The formal inauguration of his mayoralty began with a prayer to Allah by Imam Khalid Latif, who said in a speech that it would be a “different” New York where “a young immigrant democratic socialist can be bold enough to run and brave enough to win not by abandoning conviction but by standing firmly with it”.

In a show of his socialist credentials, he arrived at the ceremony in an ordinary taxi, although he was also under the protection of the police, whom he had reviled “racist” and a “major threat to the people”.

Mamdani took the oath of office on two Korans, one belonging to his grandfather and the other to an African American writer, which his wife, Rama Duwaji, held as he repeated the words after Sanders.

After the ceremony, a block party was organised on Broadway with entertainment and dancing to continue the celebrations.

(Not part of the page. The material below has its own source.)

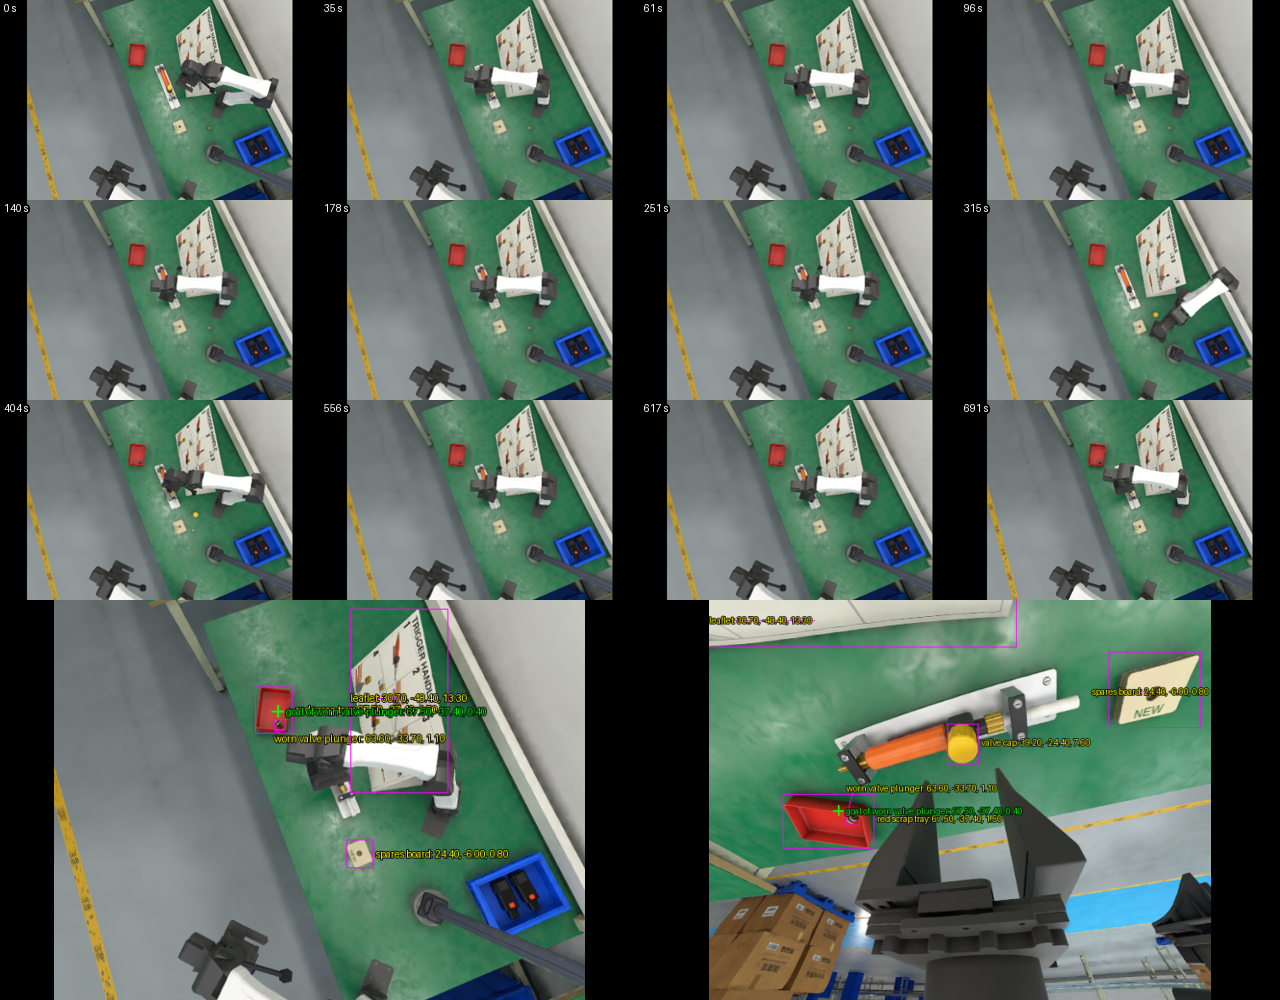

City officials estimated that 40,000 people were expected to attend, braving the frigid temperatures of minus 2 degrees Celsius.

Earlier at midnight, while hundreds of thousands of people celebrated the dawn of a new year in Times Square, five kilometres away, Mamdani was first sworn into office by New York State Attorney General Letitia James, a nemesis of President Donald Trump,

in a private ceremony at an abandoned, but ornate, metro station below the City Hall.

The ceremony at the stroke of midnight to technically establish his control of the city was witnessed only by his family, a select group of loyalists and the media in contrast to the jubilant celebration in the heart of the city.

Meanwhile, at Times Square, where the temperature dipped to around minus 1 degree Celsius, crowds belted out “New York, New York”, as the iconic ball embedded with crystals dropped on a pole atop a building marking the annual ritual of turning the calendar.

The ball-drop also marked the end of the mayoralty of Democrat Eric Adams, the city’s second African American mayor, who fell afoul of former President Joe Biden for complaining about the burden of illegal immigration and was hounded by his Justice Department.

Mamdani, a Shia Muslim, scored an upset in the party’s primary election to select the candidate and later at the general election.

Both times, he defeated former New York Governor Andrew Cuomo by riding on a wave of discontent over the cost of living and the traditional political machine.

He received only 51 per cent of the votes, the rest split between Cuomo and a maverick Republican, Curtis Sliwa.

Despite his claims – and that of his supportive media – that he won by a landslide, that margin of victory does not obscure the fact that almost half the city views him sceptically.

He had walked back on some of his radical statements or tried to brush them off, and notably, he has tried to reach out to the Jewish community, a broad section of whom considered some of his statements and allies as anti-Semitic.

The city fire commissioner resigned, citing Mamdani’s attitude toward Jews (even though the Jewish police commissioner agreed to stay on).

To appeal to his Islamic and radical bases, he has also made the apparently ridiculous threat of arresting Israel’s Prime Minister Benjamin Netanyahu, who would be under federal Secret Service protection.

Mamdani has stepped away from extremist demands to take over “means of production”.

The thrust of his campaign was “affordability”, a rallying cry over the cost of living in the city, a centre of finance and media that has wide income disparities.

Most of his campaign proposals would need approval at the state level and require funds running into the millions.

His “tax the rich” proposals – repeated by Sanders – to fiance his programmes have met resistance because already 45 per cent of the city’s total income tax revenue of $18.5 billion comes from about 1 per cent of high earners, who could flee the city.

Mamdani has railed against Prime Minister Narendra Modi and has participated in a Khalistani demonstration where foul words were shouted in religiously targeted slogans against Hindus.

He has neither dissociated himself from it nor condemned it.